Suche nach strategischem Partner

Kassel-Calden: Interesse aus China

20.07.2011 - 17:56 0 Kommentare

Übernehmen die Chinesen den Flughafen Kassel-Calden? Bei einem Bieterverfahren könnte diese Frage nun beraten werden. Das Finanzministerium verwies auf einen Landtagsbeschluss vom Mai, wonach ein strategischer Partner gesucht werden soll. Offen sind die wirtschaftlichen Folgen für das umstrittene Projekt.

Piktogramm auf einem Verkehrsschild in Kassel-Calden - © © dpa - Uwe Zucchi

Piktogramm auf einem Verkehrsschild in Kassel-Calden © dpa /Uwe Zucchi

In China gibt es möglicherweise Interessenten für einen Einstieg beim nordhessischen Flughafen Kassel-Calden. Die chinesische HNA Group, zu der auch Hainan Airlines gehört, sei dafür ein Kandidat, sagte der Präsident des Netzwerks Hessen-China, Alfred Schmidt, am Mittwoch der dpa in Kassel. «Es gibt ein generelles Interesse dieser Fluglinie aus China.» Mit Blick auf die Anfragen aus Fernost werde jetzt ein sogenanntes strukturiertes Bieterverfahren eingeleitet.

Der Ausbau des Regionalflughafens, der nach derzeitigem Stand 225 Millionen Euro kosten soll, ist umstritten. Kritiker haben ökologische Bedenken; sie gehen auch davon aus, dass der Flughafen nie kostendeckend arbeiten wird. Gesellschafter der Flughafen GmbH Kassel (FGK) sind das Land, die Stadt und der Landkreis Kassel und die Gemeinde Calden. Sie hatten vergangene Woche beschlossen, nach einem Partner zu suchen, der entweder Anteile an dem Flughafen übernimmt oder als Betreiber fungiert.

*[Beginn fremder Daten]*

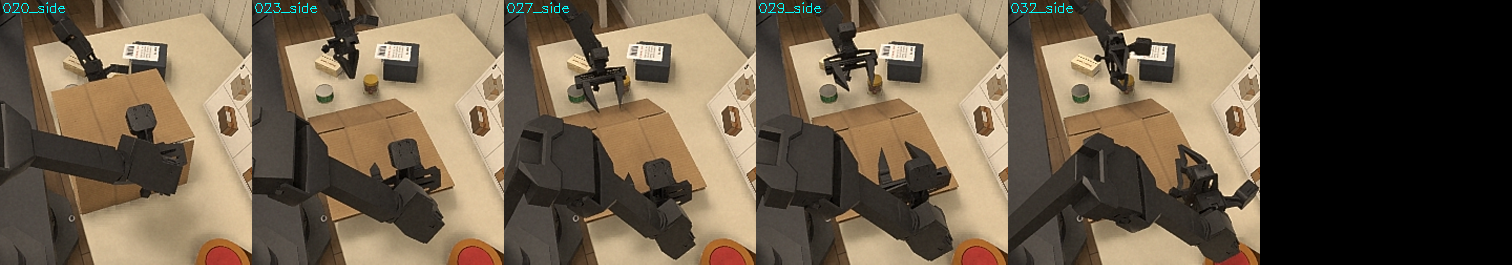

Der gesuchte Partner sollte zwischen 10 und 49 Prozent der Anteile übernehmen oder sich auf ein «anderweitiges nachhaltiges Engagement» festlegen. Schmidt, früher in Hessen FDP-Wirtschaftsminister, nannte es unwahrscheinlich, dass sich ein Partner an den Baukosten beteiligen werde. Es komme darauf an, nach der Inbetriebnahme 2013 kostendeckend zu arbeiten. Der Bürgermeister von Calden, Andreas Dinges (parteilos), wurde in der «Hessischen/Niedersächischen Allgemeinen» zitiert, der Partner solle helfen, die zu erwartenden Betriebsverluste zu verringern.

Laut Ausschreibung wird als Partner vorzugsweise eine Fluggesellschaft, ein Logistikunternehmen oder ein Touristikkonzern gesucht. Nach Schmidts Beschreibung ist die Hainan Airlines genau auf diesen Gebieten tätig. Heimatflughafen der staatlich dominierten Fluglinie ist Haikou, Hauptstadt der chinesischen Provinz Hainan. Sie fliegt in Westeuropa Berlin, Budapest, Brüssel und Zürich an.

Das zuständige Finanzministerium in Wiesbaden machte das Bieterverfahren weniger von einem konkreten Interesse aus China abhängig. Vielmehr habe der Landtag im Mai 2010 die Landesregierung angehalten, einen strategischen Partner zu suchen. Dies werde jetzt umgesetzt. Finanzminister Thomas Schäfer (CDU) erklärte am Dienstag: «Wir machen uns auf den Weg, Kassel-Calden wenn möglich noch etwas breiter aufzustellen.»

CDU, FDP und SPD sehen den Ausbau von Kassel-Calden als wichtiges Infrastrukturprojekt für Nordhessen, die Grünen sind dagegen. Es sei gut, wenn das Risiko des Steuerzahlers bei Kassel-Calden durch einen strategischen Partner sinke, sagte die Kasseler Grünen-Landtagsabgeordnete Karin Müller der dpa. Es dürfe aber auf keinen Fall passieren, dass der Steuerzahler für die Infrastruktur bezahle, mögliche Gewinne aber privatisiert würden.

Die Europäische Union muss das zweistufige Bieterverfahren billigen, weil es um eine neue Eigentümerstruktur für den Flughafen geht. Über eine Vergabe wollen die Flughafeneigner bis Ende 2011 entscheiden.